У высокого красного крыльца висела вместительная ступа. Миловидная старушка, тоже рыжая, как и сама Василиса, отставив помело, лихо лузгала семечки, облокотившись на перила. Заслышав, как хлопнули дверцы, старуха повела носом в сторону Ивана.
— Эх, молодёжь… — прошамкала она.
— Домой, мать…! Домой…
— А Василиса что? — спросила бабка царевича.
— Она ещё погуляет мать, погуляет напоследок, — ответил Иван.
— Дык, чаго встал, как пень? Полезай! — пригласила яга и взялась за помело.
Кони во дворе жалобно заржали, когда, описав хитрый полукруг, едва не задев маковки, ступа плавно взмыла вверх и оглушила окрестности мерным гулом.
Иван всё никак не мог привыкнуть к тёщиной безлошадной «коробчонке», и потому, когда ступа стала набирать скорость сажень за саженью, у него чуть ли не до самого горла подпрыгнул желудок, а перед глазами поплыли разноцветные круги.
— Ты полегше, мать… мать…
— Ась? — не поняла яга.
— Она ещё и глухая к тому же, — подумал Иван. — Ладно, чёртова семейка! Вы хитры, да и я всё ж царевич, а не дурак.
Вожатая снова заходила крючковатым носом и, вдруг, грязно ругнувшись, рывком послала ступу вбок.
— Куда прёшь, козел трёхголовый!? — крикнула она, но Иван был так погружён в себя, что проморгал опасность, и усмотрел разве длинный змеиный хвост, серебристым ручейком прошмыгнувший мимо них.
— Правильно, — подтвердила яга. — Шкуру поменял, хвостатый, — не иначе, — услыхал он.
— Оп! — изумился Иван и стал думать осторожнее, как того и требовал хитрый план.
Про то он не раз читал в старых книжках.

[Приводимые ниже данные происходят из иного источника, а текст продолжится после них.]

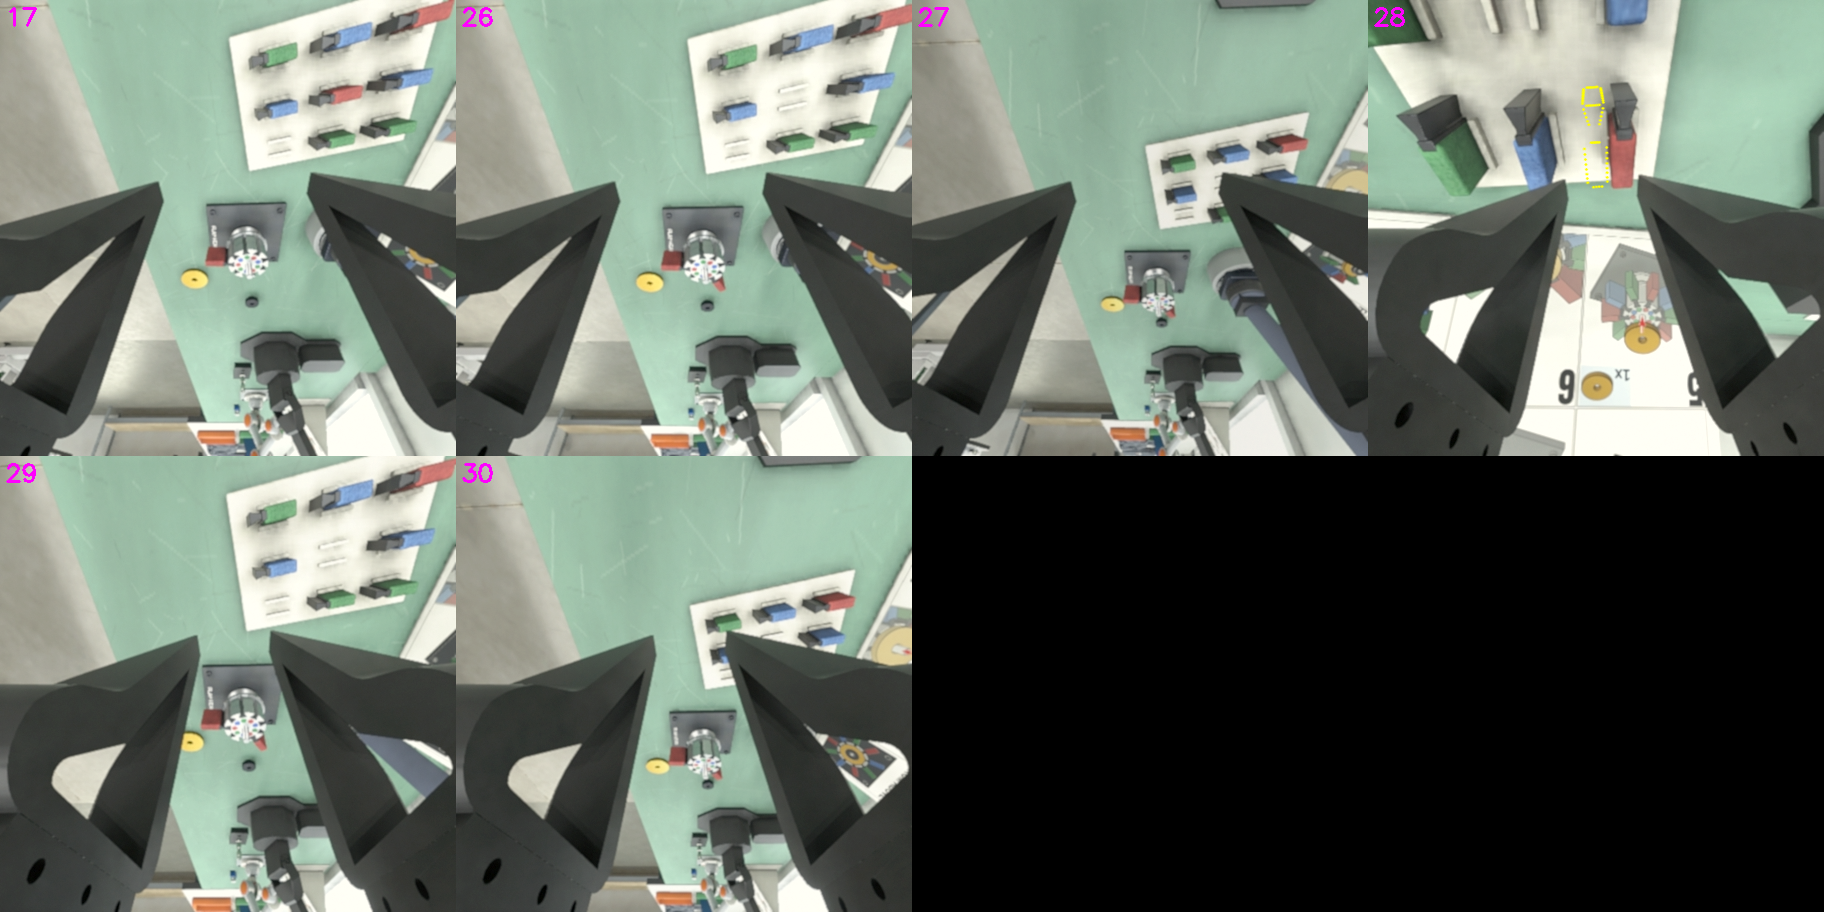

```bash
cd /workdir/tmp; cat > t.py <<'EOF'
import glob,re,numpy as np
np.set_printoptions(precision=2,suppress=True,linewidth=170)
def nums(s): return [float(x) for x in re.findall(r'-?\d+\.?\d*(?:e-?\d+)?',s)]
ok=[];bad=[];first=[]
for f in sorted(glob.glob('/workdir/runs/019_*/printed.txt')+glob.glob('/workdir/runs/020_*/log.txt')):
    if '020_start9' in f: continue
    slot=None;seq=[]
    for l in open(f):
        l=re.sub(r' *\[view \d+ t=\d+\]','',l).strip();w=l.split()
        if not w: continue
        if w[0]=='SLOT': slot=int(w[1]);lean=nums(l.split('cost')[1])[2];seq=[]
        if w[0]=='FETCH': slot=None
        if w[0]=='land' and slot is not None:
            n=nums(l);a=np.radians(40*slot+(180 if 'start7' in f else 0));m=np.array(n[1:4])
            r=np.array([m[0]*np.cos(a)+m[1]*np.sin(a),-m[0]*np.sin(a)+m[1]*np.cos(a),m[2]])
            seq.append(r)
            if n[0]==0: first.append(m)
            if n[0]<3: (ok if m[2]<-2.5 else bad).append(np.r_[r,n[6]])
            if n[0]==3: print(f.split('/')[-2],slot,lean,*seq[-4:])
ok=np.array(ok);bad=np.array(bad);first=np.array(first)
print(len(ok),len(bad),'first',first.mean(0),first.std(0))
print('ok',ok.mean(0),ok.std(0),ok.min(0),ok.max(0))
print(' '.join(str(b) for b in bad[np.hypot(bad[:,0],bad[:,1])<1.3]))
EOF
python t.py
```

Прежде, ну, в древности этой, букам не положено было врать. Раз прописано пером — значит, прописано, и не вырубить топором, не переиначить.
Сорвав кафтан и рубаху с потного от возбуждения тела, он принялся за поиски…
Шкурка нашлась сразу. Иван понюхал её — знакомо пахло тиной и болотом. Так и есть!
Чем премудрее жена — тем неряшливей.
Уронив второпях тяжёлую заслонку на ногу, Иван выругался. Но просветленный и довольный своей идеей, приплясывая на одной, уцелевшей ступне, он таки развёл огонь. Дрова весело потрескивали.
Потом Иван скомкал лягушачью кожу и швырнул её в это самое пламя, предвкушая исход. Вот она, свобода!
— Так-так, опыты, значит, ставим! — услыхал Иван за спиной насмешливый голос своей «ненаглядной».
— Сейчас! Сейчас! — повторил царевич, весь дрожа, и шевельнул раскаленные угли кочергой.